Sua militância na crítica, iniciada em jornais estudantis cariocas
no final dos anos 50, coincidiu
com os anos de formação e desenvolvimento do Cinema Novo.
Amigo de toda a turma do movimento, teve seu nome inevitavelmente associdado a ele.
Mas, como comprovam os textos reunidos no volume "Telégrafo Visual - Crítica Amável de Cinema", essa aproximação com o
Cinema Novo não resultou em
falta de isenção ou de distanciamento crítico.
Neves não foi um crítico "oficial", "chapa branca", mas um interlocutor ao mesmo tempo solidário e exigente. Solidário com os
propósitos, exigente quanto à integridade da realização e à qualidade dos resultados.

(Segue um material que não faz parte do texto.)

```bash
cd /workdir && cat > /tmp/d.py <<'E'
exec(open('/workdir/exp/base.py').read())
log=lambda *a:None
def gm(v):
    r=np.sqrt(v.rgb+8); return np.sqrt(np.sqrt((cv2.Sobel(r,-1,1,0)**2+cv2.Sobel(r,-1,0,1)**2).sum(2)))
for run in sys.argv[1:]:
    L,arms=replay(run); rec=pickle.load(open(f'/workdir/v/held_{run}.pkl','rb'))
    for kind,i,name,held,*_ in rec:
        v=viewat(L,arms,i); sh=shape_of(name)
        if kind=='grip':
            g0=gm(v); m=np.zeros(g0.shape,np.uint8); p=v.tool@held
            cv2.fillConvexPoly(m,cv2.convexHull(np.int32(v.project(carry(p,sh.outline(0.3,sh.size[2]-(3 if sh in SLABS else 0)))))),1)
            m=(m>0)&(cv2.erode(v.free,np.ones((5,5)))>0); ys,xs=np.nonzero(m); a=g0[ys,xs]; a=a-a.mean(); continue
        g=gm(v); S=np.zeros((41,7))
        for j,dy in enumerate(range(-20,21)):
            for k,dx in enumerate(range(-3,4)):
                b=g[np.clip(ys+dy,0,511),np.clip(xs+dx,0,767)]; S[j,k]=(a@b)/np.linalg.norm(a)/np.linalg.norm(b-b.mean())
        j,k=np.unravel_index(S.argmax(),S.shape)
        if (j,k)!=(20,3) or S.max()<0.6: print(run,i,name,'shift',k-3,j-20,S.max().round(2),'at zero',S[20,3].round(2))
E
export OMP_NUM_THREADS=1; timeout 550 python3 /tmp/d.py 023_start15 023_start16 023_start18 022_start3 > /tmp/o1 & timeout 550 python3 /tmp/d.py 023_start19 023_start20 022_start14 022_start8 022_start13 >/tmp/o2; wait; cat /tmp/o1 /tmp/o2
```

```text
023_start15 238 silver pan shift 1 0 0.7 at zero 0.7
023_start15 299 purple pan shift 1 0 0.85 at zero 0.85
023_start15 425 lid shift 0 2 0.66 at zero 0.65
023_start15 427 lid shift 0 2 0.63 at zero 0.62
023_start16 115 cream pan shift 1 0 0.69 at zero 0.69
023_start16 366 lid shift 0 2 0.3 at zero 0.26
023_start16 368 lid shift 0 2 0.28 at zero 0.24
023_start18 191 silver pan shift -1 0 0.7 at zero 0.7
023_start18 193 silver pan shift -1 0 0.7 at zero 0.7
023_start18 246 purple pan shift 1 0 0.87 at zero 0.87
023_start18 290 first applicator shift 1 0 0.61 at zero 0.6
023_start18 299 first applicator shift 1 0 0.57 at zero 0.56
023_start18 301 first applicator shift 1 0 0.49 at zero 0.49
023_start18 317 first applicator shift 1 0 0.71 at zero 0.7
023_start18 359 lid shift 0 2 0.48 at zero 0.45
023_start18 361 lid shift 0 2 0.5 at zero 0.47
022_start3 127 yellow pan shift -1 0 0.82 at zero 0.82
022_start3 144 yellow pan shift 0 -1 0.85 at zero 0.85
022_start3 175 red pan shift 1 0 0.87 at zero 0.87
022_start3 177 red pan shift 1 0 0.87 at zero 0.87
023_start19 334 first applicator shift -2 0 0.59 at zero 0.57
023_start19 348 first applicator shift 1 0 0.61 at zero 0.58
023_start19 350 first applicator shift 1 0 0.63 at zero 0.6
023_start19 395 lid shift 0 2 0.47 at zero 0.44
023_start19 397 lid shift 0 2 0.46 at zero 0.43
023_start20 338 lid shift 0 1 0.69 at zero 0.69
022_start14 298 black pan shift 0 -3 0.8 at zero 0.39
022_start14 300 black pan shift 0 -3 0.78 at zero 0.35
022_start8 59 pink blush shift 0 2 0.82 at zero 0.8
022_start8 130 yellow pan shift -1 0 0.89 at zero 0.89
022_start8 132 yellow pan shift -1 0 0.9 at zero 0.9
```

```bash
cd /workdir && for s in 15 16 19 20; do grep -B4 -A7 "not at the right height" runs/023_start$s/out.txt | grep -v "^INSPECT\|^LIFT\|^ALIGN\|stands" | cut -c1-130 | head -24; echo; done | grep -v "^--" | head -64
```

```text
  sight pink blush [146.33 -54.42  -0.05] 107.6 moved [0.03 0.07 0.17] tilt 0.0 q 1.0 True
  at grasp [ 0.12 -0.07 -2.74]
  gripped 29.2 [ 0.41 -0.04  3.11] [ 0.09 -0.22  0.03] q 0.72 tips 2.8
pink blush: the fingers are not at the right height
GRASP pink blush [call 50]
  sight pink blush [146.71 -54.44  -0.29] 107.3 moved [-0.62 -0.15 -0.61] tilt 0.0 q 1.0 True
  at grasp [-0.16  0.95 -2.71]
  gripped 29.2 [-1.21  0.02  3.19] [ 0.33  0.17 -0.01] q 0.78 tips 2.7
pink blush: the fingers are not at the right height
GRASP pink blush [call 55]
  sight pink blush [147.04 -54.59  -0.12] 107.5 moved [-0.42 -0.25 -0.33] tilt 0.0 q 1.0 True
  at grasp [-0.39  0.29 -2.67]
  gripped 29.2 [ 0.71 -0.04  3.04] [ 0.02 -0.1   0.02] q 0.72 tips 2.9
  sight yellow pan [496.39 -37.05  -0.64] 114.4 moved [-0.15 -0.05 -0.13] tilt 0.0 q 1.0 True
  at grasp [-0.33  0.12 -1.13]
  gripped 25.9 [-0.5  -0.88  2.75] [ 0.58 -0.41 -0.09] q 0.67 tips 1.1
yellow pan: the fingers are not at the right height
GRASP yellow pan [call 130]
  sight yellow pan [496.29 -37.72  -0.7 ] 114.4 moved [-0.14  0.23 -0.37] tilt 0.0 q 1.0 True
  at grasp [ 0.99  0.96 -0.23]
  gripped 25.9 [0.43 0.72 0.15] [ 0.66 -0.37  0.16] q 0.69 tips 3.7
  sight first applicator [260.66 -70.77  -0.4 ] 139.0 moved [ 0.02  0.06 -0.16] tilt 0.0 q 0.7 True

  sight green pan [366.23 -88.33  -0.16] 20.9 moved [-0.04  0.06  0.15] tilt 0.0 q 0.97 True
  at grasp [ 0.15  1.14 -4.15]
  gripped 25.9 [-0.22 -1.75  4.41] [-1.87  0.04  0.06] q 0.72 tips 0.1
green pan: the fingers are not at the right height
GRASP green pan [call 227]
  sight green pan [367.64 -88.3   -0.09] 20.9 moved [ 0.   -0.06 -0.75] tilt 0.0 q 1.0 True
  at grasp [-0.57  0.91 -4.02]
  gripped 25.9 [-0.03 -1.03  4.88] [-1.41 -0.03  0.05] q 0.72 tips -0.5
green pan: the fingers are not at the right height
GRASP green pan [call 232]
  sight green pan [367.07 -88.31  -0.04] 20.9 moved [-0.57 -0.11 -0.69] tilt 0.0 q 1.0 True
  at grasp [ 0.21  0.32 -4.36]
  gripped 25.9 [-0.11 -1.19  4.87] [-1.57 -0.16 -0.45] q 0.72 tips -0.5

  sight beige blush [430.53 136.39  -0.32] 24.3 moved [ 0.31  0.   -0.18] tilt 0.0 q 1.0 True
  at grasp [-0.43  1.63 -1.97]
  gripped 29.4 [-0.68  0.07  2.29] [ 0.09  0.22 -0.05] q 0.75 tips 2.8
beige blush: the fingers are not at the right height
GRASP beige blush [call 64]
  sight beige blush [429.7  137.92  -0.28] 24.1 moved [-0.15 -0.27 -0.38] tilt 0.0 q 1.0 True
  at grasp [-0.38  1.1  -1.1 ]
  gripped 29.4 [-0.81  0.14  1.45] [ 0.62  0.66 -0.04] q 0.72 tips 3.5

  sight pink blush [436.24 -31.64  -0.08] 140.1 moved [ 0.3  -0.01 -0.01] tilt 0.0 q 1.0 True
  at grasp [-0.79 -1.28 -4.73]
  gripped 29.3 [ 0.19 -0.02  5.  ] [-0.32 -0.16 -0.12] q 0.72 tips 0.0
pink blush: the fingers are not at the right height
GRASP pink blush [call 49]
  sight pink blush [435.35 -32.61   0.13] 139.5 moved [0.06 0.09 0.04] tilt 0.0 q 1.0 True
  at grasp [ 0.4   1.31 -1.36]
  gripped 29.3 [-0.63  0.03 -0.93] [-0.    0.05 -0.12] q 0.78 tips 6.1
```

Suas afinidades afetivas e estéticas iam do veterano Humberto
Mauro ao "enfant terrible" Julio
Bressane, o que lhe valeu o rótulo
de "crítico ecumênico".
Esse ecumenismo tem a ver
com sua própria formação. Carioca da geração cinema-novista, tinha raízes em Minas -era primo
do crítico Alexandre Eulalio- e
um pé em São Paulo, de onde vinha a influência crucial de Paulo
Emilio Salles Gomes.
Como legítimo discípulo de
Paulo Emilio, Neves desenvolveu
uma crítica que, apesar de militante e apaixonada, não assumia
uma forma sentenciosa, definitiva, mas sim de diálogo, quase de
conversa informal.
Assim como seu próprio cinema ("Memória de Helena", "Lucia McCartney", "Muito Prazer"),
a produção crítica de David Neves
é irregular, alternando arrazoados às vezes confusos com sacadas brilhantes. Entre estas últimas
está, por exemplo, a definição de
Antonioni como "o primeiro eremita urbano".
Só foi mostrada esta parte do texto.